Image source: Getty Images.

Two stocks stand out for contracted megawatt capacity rather than speculative buildouts: a purpose-built campus operator with 15-year leases and fixed minimum payments from hyperscalers, and an independent hosting platform that rejected a $9 billion merger to preserve flexibility across multiple customers.

Both benefit from the same dynamic -- enterprises moving AI workloads from proof of concept to production need reliable infrastructure more than they need the newest chip generation. Here's why these two AI data center stocks are worth buying right now.

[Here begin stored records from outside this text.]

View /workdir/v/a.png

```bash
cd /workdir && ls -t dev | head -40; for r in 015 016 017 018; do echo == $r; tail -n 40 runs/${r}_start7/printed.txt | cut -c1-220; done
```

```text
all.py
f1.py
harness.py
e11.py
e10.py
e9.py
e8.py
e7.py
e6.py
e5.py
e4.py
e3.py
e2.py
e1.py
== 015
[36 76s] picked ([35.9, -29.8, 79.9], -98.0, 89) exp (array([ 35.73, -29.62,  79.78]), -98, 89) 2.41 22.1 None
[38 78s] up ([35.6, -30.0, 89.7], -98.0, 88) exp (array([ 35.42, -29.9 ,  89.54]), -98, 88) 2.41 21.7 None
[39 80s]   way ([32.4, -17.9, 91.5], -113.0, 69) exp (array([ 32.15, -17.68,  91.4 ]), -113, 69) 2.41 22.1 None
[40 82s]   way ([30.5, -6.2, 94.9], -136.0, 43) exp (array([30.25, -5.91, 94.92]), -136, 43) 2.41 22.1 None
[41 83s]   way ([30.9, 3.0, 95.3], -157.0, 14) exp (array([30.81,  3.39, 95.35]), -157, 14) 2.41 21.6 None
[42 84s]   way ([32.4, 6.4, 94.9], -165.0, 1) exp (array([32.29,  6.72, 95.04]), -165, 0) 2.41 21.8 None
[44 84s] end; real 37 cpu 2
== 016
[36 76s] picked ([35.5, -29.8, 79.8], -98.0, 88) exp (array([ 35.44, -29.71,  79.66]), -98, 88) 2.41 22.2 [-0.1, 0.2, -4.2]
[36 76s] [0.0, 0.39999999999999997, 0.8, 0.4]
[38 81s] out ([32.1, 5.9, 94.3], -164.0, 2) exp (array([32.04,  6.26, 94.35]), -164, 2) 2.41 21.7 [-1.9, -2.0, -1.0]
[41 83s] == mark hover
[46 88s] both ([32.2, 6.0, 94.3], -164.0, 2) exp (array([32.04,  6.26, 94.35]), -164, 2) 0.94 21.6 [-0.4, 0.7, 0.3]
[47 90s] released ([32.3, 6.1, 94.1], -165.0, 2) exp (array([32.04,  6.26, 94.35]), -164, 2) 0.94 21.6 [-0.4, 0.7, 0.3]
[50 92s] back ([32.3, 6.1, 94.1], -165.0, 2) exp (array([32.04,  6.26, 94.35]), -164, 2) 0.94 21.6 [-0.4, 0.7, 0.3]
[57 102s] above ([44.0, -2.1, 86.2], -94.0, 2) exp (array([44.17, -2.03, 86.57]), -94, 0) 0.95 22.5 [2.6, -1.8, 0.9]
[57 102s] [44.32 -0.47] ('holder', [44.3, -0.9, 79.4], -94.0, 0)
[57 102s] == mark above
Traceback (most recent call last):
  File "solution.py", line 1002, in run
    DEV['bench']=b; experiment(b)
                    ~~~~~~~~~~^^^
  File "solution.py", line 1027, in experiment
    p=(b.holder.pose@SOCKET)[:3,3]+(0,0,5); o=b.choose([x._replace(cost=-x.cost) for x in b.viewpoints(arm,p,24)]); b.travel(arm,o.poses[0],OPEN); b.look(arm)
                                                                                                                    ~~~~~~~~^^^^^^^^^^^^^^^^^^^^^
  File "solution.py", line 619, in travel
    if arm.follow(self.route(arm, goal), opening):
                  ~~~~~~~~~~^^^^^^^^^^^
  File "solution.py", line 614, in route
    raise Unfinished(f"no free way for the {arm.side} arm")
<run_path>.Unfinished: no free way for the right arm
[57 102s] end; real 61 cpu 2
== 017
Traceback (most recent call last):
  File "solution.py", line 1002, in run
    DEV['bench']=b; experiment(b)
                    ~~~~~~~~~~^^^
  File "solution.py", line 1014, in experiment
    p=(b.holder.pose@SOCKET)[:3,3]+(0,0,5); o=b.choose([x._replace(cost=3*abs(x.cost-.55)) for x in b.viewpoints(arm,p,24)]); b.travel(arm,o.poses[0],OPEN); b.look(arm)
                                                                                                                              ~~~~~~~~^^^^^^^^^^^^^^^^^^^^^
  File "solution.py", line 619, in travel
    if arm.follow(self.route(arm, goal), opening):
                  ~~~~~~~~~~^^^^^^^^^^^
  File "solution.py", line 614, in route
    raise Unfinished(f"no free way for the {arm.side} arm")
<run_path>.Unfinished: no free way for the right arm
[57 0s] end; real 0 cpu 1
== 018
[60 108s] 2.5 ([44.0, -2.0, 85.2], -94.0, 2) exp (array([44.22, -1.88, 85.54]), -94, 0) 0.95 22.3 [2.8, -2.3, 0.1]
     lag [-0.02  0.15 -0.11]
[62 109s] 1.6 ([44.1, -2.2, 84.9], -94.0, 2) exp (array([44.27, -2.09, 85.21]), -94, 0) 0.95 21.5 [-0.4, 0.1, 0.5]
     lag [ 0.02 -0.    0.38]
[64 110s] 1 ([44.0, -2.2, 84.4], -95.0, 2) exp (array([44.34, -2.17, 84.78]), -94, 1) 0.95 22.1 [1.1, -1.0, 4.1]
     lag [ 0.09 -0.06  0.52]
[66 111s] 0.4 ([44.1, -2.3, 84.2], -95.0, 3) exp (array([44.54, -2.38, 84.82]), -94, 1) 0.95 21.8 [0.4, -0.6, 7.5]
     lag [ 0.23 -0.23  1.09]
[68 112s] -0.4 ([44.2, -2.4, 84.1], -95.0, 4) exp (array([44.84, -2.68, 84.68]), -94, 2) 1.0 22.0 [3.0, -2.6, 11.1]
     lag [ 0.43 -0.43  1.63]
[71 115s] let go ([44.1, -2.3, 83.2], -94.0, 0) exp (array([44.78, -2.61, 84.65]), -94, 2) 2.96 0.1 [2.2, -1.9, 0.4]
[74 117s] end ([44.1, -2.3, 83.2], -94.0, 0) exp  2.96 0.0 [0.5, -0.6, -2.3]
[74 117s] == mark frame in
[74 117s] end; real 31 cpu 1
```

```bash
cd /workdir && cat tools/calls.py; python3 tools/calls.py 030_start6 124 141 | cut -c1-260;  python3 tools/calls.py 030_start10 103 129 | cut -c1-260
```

The long-dated, contracted megawatt landlord

Applied Digital (NASDAQ: APLD) purpose-builds AI campuses and signs roughly 15-year leases with fixed minimum payments, creating revenue visibility that most AI infrastructure plays lack. In October 2025, for instance, Applied signed an approximately $5 billion, 15-year lease for 200 megawatts with a U.S. investment-grade hyperscaler at its Polaris Forge 2 campus, with a right of first refusal for another 800 megawatts at the site.

Earlier in 2025, Applied expanded the footprint for CoreWeave to a fully leased 400 megawatts at Polaris Forge 1, with the first 50-megawatt phase now ready for service. Total leased capacity stands at around 600 megawatts across both campuses, with contracted commitments that de-risk financing and scale-up. For context, a typical AI data center needs 50 to 100 megawatts to run thousands of high-end graphics processing units (GPUs).

What's the takeaway? Applied Digital gets paid for 15 years, whether customers use the capacity or not. By contrast, GPU cloud developers will eventually face share pricing pressures when chip supply catches up with demand. Applied Digital, on the other hand, simply collects rent in a highly visible manner over a long time frame.

The independent, power-heavy AI host

Core Scientific (NASDAQ: CORZ) operates one of the largest U.S. data center platforms with substantial AI hosting under contract. The company has roughly 200 megawatts of CoreWeave hosting on multiyear terms and has outlined plans to deliver around 900 megawatts of gross AI hosting capacity supported by roughly 1.3 gigawatts of contracted power, while maintaining around 400 megawatts for Bitcoin operations.

On Oct. 30, 2025, shareholders rejected CoreWeave's roughly $9 billion all-stock acquisition offer, and Core terminated the merger -- remaining independent and free to pursue new AI contracts and financing on its own terms. This independence matters because Core can now negotiate with multiple hyperscalers and AI companies rather than being locked into a single customer relationship.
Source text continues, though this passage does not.